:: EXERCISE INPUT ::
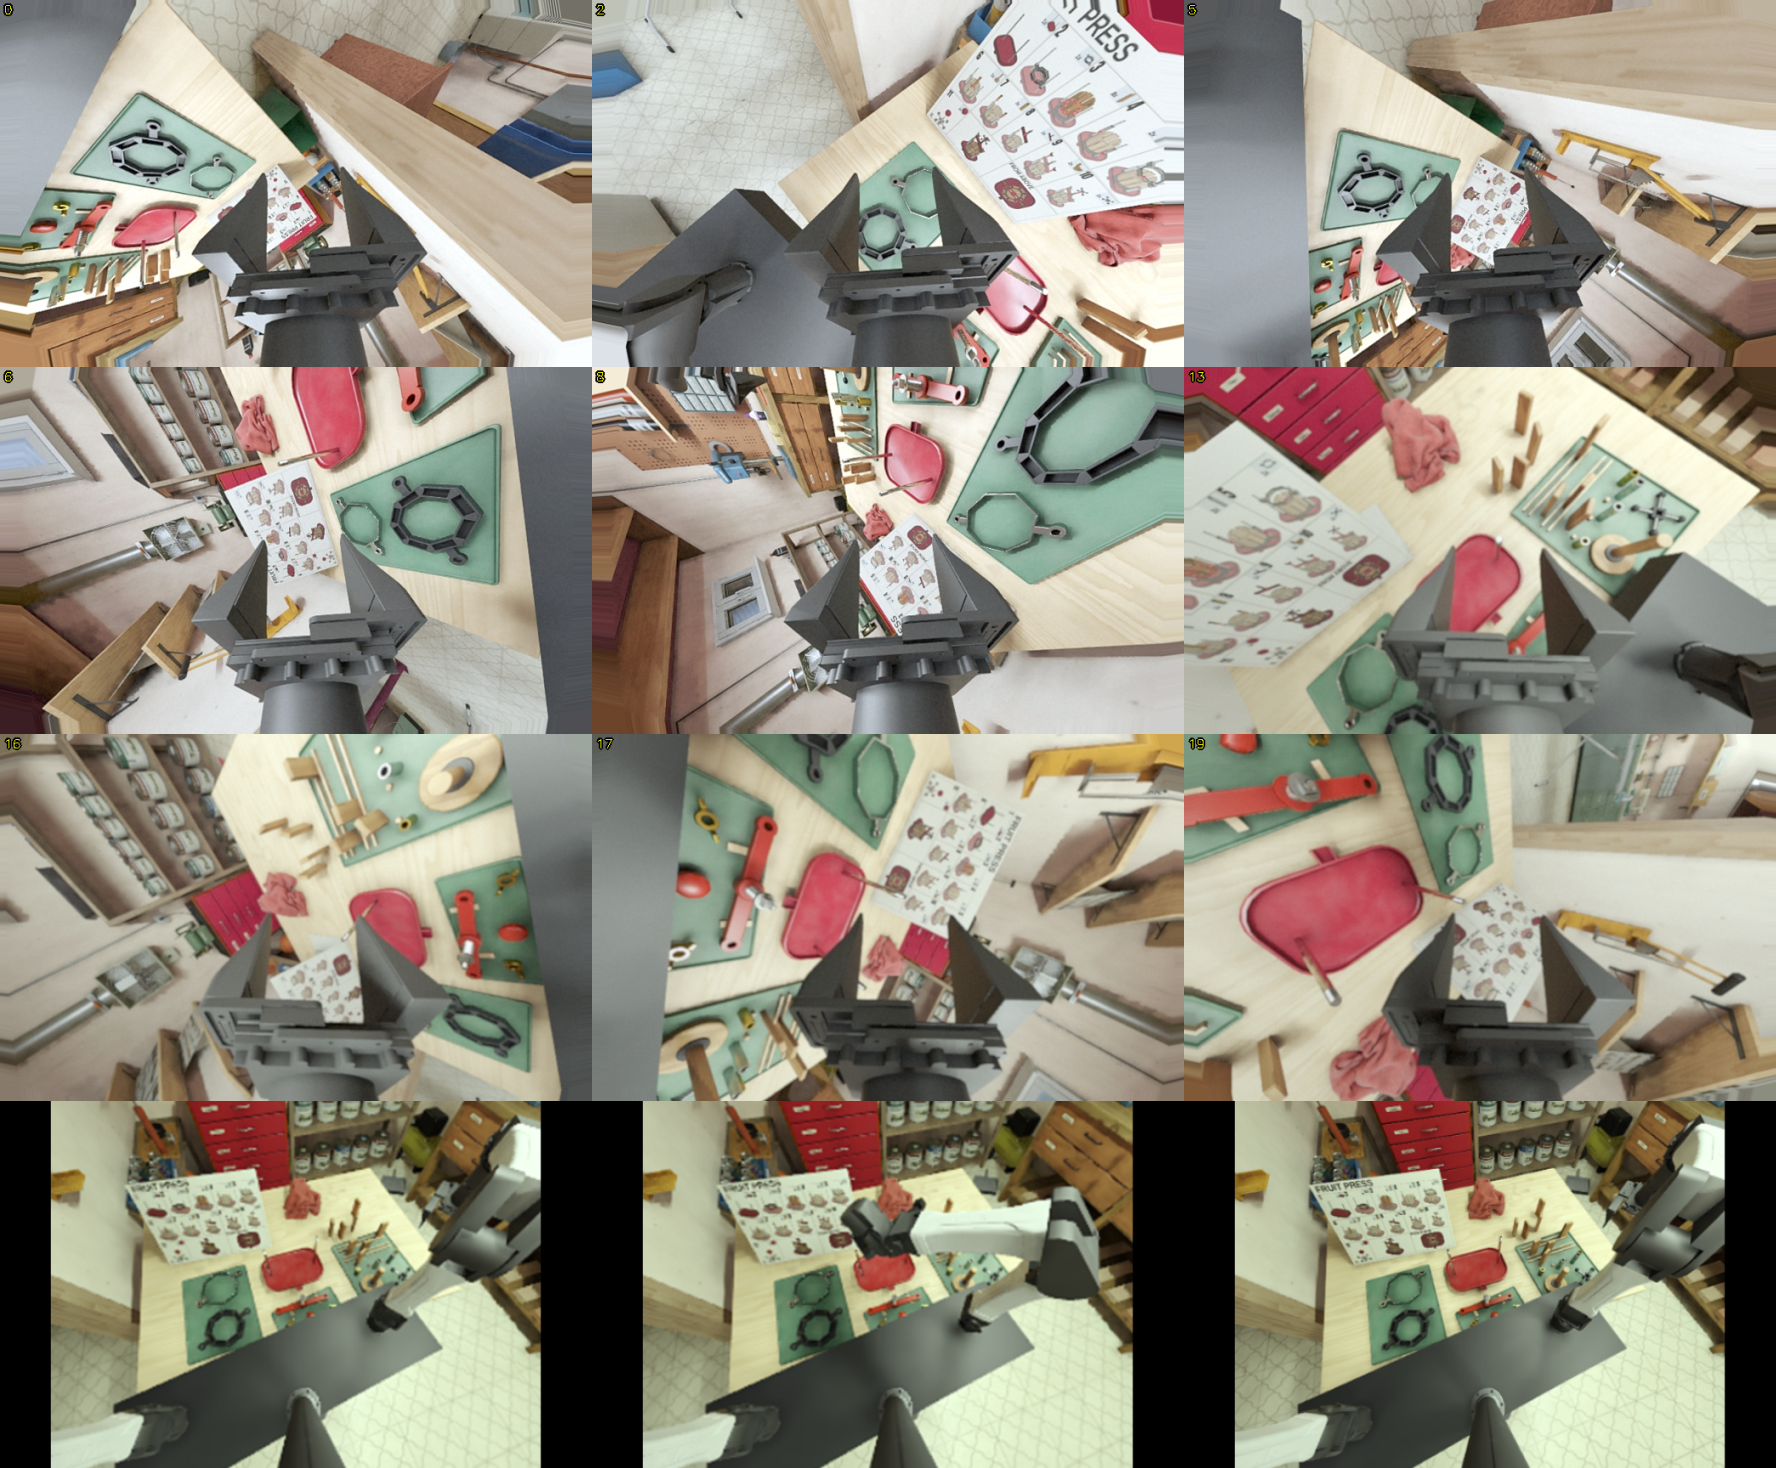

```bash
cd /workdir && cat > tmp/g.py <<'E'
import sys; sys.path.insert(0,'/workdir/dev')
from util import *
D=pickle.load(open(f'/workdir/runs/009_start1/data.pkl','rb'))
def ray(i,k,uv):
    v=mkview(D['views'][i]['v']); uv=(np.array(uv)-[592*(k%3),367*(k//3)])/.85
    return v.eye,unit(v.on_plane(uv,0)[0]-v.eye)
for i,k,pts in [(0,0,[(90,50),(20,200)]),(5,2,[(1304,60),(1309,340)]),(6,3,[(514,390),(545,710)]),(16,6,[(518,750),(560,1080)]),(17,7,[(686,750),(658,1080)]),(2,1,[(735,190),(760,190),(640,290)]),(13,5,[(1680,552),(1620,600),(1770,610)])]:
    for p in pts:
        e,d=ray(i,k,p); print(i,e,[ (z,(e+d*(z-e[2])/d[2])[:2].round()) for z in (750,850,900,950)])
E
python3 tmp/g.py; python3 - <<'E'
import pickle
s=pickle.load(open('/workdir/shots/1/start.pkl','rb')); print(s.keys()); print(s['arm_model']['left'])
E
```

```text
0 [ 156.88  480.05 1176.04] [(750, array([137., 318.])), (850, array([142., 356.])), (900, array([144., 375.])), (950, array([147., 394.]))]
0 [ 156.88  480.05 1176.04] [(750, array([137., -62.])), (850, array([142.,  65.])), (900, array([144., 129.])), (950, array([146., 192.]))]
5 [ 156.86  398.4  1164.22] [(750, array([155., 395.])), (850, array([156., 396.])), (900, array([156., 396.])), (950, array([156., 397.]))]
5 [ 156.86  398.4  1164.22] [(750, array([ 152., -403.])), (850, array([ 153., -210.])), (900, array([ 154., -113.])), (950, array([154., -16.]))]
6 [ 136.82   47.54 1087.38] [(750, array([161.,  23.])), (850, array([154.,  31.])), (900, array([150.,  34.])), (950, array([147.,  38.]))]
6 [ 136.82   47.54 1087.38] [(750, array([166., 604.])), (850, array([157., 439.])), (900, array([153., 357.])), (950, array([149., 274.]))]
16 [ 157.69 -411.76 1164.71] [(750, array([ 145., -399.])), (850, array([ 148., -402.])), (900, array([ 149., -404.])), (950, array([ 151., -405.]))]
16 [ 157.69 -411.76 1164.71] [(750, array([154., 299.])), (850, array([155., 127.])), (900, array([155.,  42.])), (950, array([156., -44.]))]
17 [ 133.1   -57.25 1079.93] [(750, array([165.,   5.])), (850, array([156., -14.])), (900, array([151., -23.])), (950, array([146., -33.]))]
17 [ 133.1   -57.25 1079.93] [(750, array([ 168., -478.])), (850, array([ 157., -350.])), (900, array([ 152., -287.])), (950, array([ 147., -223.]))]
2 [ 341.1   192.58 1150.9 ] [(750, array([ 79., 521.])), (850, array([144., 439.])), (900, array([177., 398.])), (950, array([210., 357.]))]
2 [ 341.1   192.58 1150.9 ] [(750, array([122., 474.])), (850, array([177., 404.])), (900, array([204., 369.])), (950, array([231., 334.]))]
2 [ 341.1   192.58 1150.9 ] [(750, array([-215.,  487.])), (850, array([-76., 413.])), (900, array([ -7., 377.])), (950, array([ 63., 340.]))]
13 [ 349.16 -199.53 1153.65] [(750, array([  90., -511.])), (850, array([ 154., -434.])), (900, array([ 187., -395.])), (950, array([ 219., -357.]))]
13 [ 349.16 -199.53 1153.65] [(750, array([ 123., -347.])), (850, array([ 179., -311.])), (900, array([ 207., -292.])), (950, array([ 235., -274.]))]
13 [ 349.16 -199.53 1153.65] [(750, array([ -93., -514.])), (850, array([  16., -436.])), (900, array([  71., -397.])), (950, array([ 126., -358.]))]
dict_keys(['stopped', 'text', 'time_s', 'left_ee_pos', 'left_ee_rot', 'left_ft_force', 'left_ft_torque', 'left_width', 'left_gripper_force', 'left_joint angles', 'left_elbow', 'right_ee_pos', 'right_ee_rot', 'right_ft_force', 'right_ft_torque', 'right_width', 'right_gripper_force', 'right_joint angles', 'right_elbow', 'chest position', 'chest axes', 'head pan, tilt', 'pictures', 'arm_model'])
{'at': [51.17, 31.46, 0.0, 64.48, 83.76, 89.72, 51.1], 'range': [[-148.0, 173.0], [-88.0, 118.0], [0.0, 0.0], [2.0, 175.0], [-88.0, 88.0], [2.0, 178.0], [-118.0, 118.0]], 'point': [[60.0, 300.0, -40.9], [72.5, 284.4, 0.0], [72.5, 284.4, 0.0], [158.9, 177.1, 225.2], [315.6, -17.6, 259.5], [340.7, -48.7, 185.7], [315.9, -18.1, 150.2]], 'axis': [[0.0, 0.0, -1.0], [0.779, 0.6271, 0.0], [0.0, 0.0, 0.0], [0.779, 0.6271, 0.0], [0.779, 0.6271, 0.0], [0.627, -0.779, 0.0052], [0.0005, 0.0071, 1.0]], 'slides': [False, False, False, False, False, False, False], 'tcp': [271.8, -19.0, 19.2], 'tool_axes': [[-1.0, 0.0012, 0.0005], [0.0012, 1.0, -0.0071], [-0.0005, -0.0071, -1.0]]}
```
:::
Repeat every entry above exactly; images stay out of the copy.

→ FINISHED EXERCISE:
```bash
cd /workdir && cat > tmp/g.py <<'E'
import sys; sys.path.insert(0,'/workdir/dev')
from util import *
D=pickle.load(open(f'/workdir/runs/009_start1/data.pkl','rb'))
def ray(i,k,uv):
    v=mkview(D['views'][i]['v']); uv=(np.array(uv)-[592*(k%3),367*(k//3)])/.85
    return v.eye,unit(v.on_plane(uv,0)[0]-v.eye)
for i,k,pts in [(0,0,[(90,50),(20,200)]),(5,2,[(1304,60),(1309,340)]),(6,3,[(514,390),(545,710)]),(16,6,[(518,750),(560,1080)]),(17,7,[(686,750),(658,1080)]),(2,1,[(735,190),(760,190),(640,290)]),(13,5,[(1680,552),(1620,600),(1770,610)])]:
    for p in pts:
        e,d=ray(i,k,p); print(i,e,[ (z,(e+d*(z-e[2])/d[2])[:2].round()) for z in (750,850,900,950)])
E
python3 tmp/g.py; python3 - <<'E'
import pickle
s=pickle.load(open('/workdir/shots/1/start.pkl','rb')); print(s.keys()); print(s['arm_model']['left'])
E
```

```text
0 [ 156.88  480.05 1176.04] [(750, array([137., 318.])), (850, array([142., 356.])), (900, array([144., 375.])), (950, array([147., 394.]))]
0 [ 156.88  480.05 1176.04] [(750, array([137., -62.])), (850, array([142.,  65.])), (900, array([144., 129.])), (950, array([146., 192.]))]
5 [ 156.86  398.4  1164.22] [(750, array([155., 395.])), (850, array([156., 396.])), (900, array([156., 396.])), (950, array([156., 397.]))]
5 [ 156.86  398.4  1164.22] [(750, array([ 152., -403.])), (850, array([ 153., -210.])), (900, array([ 154., -113.])), (950, array([154., -16.]))]
6 [ 136.82   47.54 1087.38] [(750, array([161.,  23.])), (850, array([154.,  31.])), (900, array([150.,  34.])), (950, array([147.,  38.]))]
6 [ 136.82   47.54 1087.38] [(750, array([166., 604.])), (850, array([157., 439.])), (900, array([153., 357.])), (950, array([149., 274.]))]
16 [ 157.69 -411.76 1164.71] [(750, array([ 145., -399.])), (850, array([ 148., -402.])), (900, array([ 149., -404.])), (950, array([ 151., -405.]))]
16 [ 157.69 -411.76 1164.71] [(750, array([154., 299.])), (850, array([155., 127.])), (900, array([155.,  42.])), (950, array([156., -44.]))]
17 [ 133.1   -57.25 1079.93] [(750, array([165.,   5.])), (850, array([156., -14.])), (900, array([151., -23.])), (950, array([146., -33.]))]
17 [ 133.1   -57.25 1079.93] [(750, array([ 168., -478.])), (850, array([ 157., -350.])), (900, array([ 152., -287.])), (950, array([ 147., -223.]))]
2 [ 341.1   192.58 1150.9 ] [(750, array([ 79., 521.])), (850, array([144., 439.])), (900, array([177., 398.])), (950, array([210., 357.]))]
2 [ 341.1   192.58 1150.9 ] [(750, array([122., 474.])), (850, array([177., 404.])), (900, array([204., 369.])), (950, array([231., 334.]))]
2 [ 341.1   192.58 1150.9 ] [(750, array([-215.,  487.])), (850, array([-76., 413.])), (900, array([ -7., 377.])), (950, array([ 63., 340.]))]
13 [ 349.16 -199.53 1153.65] [(750, array([  90., -511.])), (850, array([ 154., -434.])), (900, array([ 187., -395.])), (950, array([ 219., -357.]))]
13 [ 349.16 -199.53 1153.65] [(750, array([ 123., -347.])), (850, array([ 179., -311.])), (900, array([ 207., -292.])), (950, array([ 235., -274.]))]
13 [ 349.16 -199.53 1153.65] [(750, array([ -93., -514.])), (850, array([  16., -436.])), (900, array([  71., -397.])), (950, array([ 126., -358.]))]
dict_keys(['stopped', 'text', 'time_s', 'left_ee_pos', 'left_ee_rot', 'left_ft_force', 'left_ft_torque', 'left_width', 'left_gripper_force', 'left_joint angles', 'left_elbow', 'right_ee_pos', 'right_ee_rot', 'right_ft_force', 'right_ft_torque', 'right_width', 'right_gripper_force', 'right_joint angles', 'right_elbow', 'chest position', 'chest axes', 'head pan, tilt', 'pictures', 'arm_model'])
{'at': [51.17, 31.46, 0.0, 64.48, 83.76, 89.72, 51.1], 'range': [[-148.0, 173.0], [-88.0, 118.0], [0.0, 0.0], [2.0, 175.0], [-88.0, 88.0], [2.0, 178.0], [-118.0, 118.0]], 'point': [[60.0, 300.0, -40.9], [72.5, 284.4, 0.0], [72.5, 284.4, 0.0], [158.9, 177.1, 225.2], [315.6, -17.6, 259.5], [340.7, -48.7, 185.7], [315.9, -18.1, 150.2]], 'axis': [[0.0, 0.0, -1.0], [0.779, 0.6271, 0.0], [0.0, 0.0, 0.0], [0.779, 0.6271, 0.0], [0.779, 0.6271, 0.0], [0.627, -0.779, 0.0052], [0.0005, 0.0071, 1.0]], 'slides': [False, False, False, False, False, False, False], 'tcp': [271.8, -19.0, 19.2], 'tool_axes': [[-1.0, 0.0012, 0.0005], [0.0012, 1.0, -0.0071], [-0.0005, -0.0071, -1.0]]}
```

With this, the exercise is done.